Koordinator Wahana Lingkungan Hidup Indonesia (Walhi) Babel, Yudho H Marhoed di Pangkalpinang, Kamis, menyatakan, 70 persen kerusakan hutan di Babel rusak akibat perkebunan sawit berskala besar, sementara 30 persen kerusakan hutan disebabkan penambangan bijih timah ilegal dan ladang berpindah.

Setiap tahun Babel kehilangan 1.000 hingga 1.500 hektare hutan dan lahan produktif akibat pengalihfungsian hutan menjadi perkebunan sawit dan tambang timah ilegal sehingga menyebabkan perubahan iklim dan ekologi dan pemanasan global yang cukup tinggi, ujarnya.

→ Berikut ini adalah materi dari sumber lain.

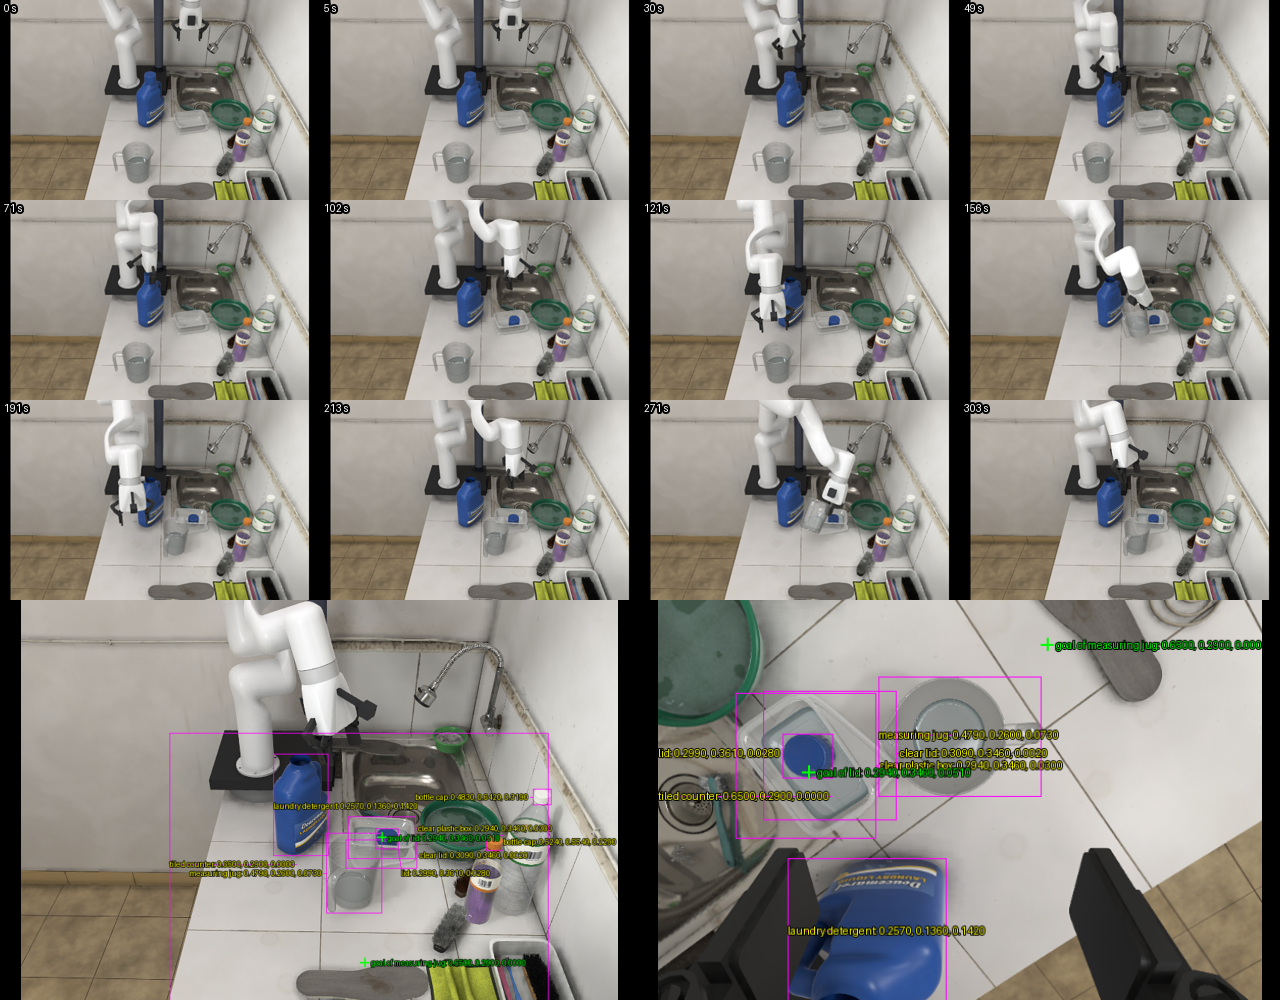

"Untuk mencegah kerusakan hutan lebih parah lagi, kami berharap pemerintah menghentikan aktivitas pembukaan lahan baru perkebunan sawit karena dampak kerusakan hutan itu sudah dirasakan seperti curah hujan yang tidak menentu, perubahan suhu udara dan pasang surut air laut yang tidak menentu," ujarnya.

Menurut dia, pemerintah telah melakukan kebohongan soal eksploitasi hutan. Di satu sisi, pemerintah menyuarakan untuk melindungi hutan yang tersisa di Indonesia seperti di Babel. Namun, di sisi lain, hutan justru dibabat untuk pembukaan lahan perkebunan kelapa sawit berskala besar.

"Pengelolaan hutan yang dilakukan pemerintah tidak memberikan keuntungan bagi masyarakat setempat. Justru apa yang dilakukan pemerintah menimbulkan konflik horizontal dan vertikal di masyarakat karena lahan dan perkebunan dikuasai oleh swasta," ujarnya.

Untuk itu, kata dia, konversi hutan menjadi perkebunan kelapa sawit oleh pemerintah perlu dikaji ulang. Perkebunan kelapa sawit lebih baik dilakukan di areal hutan yang sudah rusak akibat aktifitas penambangan, kebakaran atau illegal logging.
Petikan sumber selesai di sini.